Happy Friday!
I was at a meeting recently where the "icebreaker" question was, "What do you consider the biggest achievement in medicine?" My answer was general anesthesia. Today's "birthday boy" might be a close second.
Frederick Banting, a Canadian pharmacologist, orthopedist and field surgeon, was born on this day in 1891. He won the Nobel Prize for the co-discovery of insulin in 2023 with John Macleod, whose lab he worked in with his student, Charles Best. He was only 32 years old at the time of the award, and the youngest Nobel Laureate for Physiology/Medicine.

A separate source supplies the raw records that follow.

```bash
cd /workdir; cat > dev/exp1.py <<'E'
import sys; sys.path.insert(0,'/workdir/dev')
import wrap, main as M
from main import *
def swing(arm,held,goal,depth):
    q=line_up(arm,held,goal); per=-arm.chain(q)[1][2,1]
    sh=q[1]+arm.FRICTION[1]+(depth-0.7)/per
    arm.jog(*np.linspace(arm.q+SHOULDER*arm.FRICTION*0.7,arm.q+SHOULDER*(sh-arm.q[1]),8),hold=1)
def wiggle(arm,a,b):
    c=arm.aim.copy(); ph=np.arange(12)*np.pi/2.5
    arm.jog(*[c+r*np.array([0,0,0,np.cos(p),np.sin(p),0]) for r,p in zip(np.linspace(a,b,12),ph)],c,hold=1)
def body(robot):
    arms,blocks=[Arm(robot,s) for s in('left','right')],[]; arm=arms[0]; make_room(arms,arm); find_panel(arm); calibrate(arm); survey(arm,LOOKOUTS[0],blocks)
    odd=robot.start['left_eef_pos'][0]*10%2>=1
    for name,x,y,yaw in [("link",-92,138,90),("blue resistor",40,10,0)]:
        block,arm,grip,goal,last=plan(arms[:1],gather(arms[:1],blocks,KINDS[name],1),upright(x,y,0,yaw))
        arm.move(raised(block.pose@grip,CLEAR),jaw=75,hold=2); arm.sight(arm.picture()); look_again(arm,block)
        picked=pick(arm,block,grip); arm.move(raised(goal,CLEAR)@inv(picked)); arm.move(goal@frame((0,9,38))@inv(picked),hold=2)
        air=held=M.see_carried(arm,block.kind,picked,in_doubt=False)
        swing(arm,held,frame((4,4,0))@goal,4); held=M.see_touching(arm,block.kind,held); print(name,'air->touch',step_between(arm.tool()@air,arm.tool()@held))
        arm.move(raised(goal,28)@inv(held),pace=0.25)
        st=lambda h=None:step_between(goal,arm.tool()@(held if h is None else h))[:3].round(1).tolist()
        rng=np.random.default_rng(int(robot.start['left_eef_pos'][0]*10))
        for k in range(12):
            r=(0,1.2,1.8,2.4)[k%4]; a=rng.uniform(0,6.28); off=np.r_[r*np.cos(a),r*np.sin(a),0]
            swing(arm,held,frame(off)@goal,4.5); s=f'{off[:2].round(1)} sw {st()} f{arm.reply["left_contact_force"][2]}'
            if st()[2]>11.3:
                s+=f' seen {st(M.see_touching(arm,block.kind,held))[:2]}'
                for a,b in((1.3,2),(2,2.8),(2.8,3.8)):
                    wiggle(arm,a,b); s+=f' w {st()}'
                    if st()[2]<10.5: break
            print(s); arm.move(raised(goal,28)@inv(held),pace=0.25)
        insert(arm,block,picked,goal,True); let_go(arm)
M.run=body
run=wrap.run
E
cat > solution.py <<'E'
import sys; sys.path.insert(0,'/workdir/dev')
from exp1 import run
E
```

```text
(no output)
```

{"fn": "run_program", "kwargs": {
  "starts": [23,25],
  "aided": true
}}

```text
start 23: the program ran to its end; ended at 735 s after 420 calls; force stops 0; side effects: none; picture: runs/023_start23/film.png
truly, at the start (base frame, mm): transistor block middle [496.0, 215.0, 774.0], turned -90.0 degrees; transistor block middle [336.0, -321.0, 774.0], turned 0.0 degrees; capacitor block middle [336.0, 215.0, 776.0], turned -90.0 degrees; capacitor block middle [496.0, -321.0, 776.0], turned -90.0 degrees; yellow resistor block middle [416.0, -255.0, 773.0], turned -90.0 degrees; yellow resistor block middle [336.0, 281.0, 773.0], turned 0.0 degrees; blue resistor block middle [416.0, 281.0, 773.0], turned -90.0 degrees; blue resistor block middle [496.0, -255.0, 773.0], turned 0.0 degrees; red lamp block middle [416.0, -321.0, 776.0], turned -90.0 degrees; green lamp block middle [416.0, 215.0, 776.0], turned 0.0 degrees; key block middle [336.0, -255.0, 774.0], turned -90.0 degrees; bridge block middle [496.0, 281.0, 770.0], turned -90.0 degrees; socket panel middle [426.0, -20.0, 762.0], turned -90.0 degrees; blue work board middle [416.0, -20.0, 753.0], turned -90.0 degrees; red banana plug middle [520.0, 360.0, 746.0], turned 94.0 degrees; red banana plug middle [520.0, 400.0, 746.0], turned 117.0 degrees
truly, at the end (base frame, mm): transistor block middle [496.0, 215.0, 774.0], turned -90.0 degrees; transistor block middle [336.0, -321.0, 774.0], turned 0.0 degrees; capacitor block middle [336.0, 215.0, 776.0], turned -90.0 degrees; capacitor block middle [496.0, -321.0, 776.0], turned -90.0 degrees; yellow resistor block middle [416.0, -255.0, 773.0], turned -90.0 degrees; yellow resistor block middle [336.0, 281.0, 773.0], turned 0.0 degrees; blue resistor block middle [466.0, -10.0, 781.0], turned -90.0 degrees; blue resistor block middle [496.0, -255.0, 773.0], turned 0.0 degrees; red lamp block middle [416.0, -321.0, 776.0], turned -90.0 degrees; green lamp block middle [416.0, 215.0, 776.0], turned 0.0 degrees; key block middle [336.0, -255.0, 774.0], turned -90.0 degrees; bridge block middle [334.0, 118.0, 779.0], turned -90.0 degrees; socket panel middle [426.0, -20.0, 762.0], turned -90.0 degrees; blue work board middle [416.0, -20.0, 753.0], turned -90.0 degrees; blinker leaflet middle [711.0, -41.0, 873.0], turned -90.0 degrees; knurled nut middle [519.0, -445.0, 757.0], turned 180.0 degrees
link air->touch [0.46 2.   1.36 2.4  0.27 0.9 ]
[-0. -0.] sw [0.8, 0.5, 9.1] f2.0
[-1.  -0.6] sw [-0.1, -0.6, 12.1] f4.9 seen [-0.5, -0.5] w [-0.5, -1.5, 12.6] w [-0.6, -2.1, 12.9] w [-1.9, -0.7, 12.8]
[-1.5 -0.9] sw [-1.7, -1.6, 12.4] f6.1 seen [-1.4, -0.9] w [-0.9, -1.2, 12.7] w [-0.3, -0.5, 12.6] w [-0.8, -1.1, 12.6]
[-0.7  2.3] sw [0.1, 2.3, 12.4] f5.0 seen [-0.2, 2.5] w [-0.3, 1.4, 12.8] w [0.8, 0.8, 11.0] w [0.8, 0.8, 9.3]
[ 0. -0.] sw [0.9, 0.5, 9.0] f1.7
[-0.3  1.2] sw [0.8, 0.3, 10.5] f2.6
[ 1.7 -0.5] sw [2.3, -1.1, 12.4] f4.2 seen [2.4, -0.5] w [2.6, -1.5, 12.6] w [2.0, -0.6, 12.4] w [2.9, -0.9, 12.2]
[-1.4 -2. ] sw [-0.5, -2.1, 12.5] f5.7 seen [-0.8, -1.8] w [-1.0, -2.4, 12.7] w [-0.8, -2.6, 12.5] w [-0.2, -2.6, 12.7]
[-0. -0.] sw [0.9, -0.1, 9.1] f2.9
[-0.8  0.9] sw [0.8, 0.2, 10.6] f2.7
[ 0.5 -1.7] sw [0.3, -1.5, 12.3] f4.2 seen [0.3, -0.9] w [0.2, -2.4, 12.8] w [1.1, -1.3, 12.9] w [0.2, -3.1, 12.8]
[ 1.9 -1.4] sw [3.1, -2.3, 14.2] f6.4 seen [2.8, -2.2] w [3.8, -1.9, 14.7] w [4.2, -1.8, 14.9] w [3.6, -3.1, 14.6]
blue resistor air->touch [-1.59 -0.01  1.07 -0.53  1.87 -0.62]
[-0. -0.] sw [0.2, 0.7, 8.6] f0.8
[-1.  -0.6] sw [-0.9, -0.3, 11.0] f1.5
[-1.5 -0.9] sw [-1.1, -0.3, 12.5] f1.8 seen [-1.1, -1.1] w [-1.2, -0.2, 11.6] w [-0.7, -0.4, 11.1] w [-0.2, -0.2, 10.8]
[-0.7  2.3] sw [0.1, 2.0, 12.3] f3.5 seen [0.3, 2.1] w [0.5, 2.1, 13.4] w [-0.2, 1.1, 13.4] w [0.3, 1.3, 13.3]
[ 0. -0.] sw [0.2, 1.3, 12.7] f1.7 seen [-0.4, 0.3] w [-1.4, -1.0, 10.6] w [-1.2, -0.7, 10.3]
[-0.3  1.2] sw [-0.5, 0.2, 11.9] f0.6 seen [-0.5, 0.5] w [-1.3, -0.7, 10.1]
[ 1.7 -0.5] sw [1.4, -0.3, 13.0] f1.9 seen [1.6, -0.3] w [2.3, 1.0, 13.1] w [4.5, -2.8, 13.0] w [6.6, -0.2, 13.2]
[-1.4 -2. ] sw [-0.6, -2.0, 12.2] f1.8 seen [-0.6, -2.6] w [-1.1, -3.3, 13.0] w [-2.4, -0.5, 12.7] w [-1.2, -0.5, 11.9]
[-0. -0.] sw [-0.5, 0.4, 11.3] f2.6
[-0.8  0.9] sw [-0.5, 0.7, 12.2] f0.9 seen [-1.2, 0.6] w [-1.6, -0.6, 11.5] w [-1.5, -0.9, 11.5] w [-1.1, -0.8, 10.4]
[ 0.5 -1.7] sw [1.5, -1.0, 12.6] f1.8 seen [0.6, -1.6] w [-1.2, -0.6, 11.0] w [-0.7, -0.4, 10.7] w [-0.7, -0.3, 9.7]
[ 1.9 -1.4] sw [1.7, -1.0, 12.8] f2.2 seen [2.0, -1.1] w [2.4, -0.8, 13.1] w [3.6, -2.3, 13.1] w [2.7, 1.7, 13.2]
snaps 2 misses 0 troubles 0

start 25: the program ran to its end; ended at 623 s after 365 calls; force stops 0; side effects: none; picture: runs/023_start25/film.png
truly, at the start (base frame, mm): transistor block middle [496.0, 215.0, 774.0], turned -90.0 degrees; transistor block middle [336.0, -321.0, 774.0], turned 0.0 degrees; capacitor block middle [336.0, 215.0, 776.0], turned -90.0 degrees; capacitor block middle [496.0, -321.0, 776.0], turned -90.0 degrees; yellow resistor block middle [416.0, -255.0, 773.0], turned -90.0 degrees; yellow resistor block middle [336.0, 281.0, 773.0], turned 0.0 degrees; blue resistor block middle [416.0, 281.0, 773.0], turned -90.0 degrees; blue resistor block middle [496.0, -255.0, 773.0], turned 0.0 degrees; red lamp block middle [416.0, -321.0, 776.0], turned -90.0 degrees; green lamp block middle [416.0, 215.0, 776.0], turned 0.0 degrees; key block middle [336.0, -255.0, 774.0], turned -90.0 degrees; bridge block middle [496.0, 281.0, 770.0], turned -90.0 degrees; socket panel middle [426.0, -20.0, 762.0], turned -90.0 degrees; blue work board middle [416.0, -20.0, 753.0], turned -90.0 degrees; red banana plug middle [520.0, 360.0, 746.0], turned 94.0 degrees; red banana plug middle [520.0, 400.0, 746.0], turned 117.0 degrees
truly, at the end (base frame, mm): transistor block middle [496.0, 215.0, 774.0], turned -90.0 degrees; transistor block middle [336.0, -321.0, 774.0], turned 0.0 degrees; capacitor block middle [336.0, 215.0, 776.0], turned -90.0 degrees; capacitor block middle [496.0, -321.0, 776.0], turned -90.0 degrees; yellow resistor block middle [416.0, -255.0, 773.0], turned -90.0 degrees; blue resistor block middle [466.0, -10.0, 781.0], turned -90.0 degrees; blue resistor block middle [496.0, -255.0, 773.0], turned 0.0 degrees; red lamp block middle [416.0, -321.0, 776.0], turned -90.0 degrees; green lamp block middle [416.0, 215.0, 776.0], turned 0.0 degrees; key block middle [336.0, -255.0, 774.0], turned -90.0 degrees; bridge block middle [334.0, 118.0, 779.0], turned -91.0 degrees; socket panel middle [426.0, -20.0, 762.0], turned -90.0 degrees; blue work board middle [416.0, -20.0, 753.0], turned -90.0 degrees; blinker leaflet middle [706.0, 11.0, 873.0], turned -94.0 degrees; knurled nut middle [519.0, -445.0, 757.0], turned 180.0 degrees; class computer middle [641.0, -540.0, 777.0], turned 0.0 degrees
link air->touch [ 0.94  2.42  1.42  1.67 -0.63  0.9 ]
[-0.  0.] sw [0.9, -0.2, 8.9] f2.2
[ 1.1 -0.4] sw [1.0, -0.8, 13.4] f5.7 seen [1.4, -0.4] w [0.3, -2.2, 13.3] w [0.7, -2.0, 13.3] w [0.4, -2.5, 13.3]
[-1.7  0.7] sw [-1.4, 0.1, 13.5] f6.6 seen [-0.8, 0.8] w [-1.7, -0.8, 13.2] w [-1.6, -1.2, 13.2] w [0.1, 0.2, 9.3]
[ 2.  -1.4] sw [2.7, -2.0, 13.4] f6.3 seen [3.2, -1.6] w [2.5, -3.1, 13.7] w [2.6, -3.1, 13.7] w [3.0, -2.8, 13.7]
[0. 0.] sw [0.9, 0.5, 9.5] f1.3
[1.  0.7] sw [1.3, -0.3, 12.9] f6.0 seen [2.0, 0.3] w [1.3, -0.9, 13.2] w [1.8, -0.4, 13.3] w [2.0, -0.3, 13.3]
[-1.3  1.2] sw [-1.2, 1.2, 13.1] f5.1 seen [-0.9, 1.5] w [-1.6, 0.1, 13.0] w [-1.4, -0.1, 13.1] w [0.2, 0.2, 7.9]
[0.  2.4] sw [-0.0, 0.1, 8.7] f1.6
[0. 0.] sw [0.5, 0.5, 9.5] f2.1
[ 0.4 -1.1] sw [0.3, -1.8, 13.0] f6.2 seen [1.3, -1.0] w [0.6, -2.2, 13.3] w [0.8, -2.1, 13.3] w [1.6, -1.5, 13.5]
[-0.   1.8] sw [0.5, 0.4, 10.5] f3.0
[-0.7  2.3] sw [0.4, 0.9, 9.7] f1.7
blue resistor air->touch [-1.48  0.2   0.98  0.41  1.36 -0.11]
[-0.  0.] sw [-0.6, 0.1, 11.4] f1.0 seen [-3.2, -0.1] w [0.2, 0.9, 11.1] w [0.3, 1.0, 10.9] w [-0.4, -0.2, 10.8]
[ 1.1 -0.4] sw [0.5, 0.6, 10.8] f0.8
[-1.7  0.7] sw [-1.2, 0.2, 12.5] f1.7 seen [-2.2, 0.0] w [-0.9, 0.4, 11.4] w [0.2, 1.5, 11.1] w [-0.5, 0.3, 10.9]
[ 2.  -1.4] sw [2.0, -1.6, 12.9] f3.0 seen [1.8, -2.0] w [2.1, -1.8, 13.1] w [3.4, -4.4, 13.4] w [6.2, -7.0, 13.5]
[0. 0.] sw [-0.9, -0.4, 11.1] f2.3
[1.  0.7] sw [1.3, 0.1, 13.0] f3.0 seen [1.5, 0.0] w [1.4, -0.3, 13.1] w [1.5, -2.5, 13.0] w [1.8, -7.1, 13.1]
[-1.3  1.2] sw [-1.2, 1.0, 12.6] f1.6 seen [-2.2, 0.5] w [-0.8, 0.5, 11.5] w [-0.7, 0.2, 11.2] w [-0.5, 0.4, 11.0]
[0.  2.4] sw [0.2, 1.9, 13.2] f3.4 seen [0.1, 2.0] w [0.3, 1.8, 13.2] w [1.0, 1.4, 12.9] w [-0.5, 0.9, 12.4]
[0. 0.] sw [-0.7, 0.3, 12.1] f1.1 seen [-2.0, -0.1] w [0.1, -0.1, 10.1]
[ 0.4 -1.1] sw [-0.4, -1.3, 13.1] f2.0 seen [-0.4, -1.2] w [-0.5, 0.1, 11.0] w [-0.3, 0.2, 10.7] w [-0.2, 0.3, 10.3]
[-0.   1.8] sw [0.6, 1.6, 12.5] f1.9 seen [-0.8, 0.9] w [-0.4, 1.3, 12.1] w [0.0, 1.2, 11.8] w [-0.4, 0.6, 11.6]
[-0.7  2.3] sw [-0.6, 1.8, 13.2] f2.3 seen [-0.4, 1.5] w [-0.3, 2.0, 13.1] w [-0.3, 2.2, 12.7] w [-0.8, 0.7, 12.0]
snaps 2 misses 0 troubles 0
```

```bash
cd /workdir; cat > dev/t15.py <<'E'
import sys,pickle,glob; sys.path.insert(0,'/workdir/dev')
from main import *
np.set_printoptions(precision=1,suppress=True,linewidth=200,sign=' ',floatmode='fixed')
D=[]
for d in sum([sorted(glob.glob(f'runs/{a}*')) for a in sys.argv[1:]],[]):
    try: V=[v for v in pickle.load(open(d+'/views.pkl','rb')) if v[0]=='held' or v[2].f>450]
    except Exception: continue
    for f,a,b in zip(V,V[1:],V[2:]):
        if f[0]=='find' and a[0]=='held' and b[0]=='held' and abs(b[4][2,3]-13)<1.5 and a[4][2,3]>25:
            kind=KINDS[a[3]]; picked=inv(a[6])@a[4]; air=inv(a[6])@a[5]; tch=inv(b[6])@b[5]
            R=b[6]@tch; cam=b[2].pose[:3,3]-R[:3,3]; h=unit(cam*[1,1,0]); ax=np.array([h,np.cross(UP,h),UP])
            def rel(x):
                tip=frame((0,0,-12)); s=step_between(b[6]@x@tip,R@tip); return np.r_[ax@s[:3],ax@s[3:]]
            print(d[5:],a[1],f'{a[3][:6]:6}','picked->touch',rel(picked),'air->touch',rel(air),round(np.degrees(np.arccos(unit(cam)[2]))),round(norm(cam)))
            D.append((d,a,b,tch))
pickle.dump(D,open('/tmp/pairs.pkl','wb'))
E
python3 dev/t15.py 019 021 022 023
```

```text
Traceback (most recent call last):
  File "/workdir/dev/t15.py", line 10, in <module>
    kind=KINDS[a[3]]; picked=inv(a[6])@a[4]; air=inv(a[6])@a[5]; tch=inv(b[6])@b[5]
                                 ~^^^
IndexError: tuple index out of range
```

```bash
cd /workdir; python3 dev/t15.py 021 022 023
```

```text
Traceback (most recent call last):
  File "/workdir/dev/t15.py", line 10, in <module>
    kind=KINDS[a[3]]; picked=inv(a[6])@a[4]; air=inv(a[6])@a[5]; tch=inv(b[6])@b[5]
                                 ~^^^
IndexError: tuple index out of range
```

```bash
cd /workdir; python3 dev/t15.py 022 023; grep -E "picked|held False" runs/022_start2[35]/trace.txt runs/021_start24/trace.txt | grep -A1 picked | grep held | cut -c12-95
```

Banting was raised in a farmhouse in Essa, Ontario in "prosperous circumstances". His four older siblings were not close to him in age, and he felt isolated at home and school, where he was bullied. He was quiet, shy, devoted to farm work, couldn't spell, and resisted discipline at school. He wanted to drop out but his father convinced him to stay. After a teenage growth spurt he became active in football and baseball. Although he did well on his science matriculation exams, he failed English twice, finally passing in 1910.
He failed his first year at Victoria College (of the University of Toronto) but repeated the year and decided to become a doctor. He played rugby and hunkered down at school, with better than average grades. During World War one in his third year of medical school, he joined the Royal Canadian Army Medical Corps and trained as an undergraduate house surgeon under orthopedist Clarence Starr. Starr later invited Banting to join him at Granville Hospital, then was deployed to France where he worked on the front lines until he was stuck by shrapnel and removed from duty.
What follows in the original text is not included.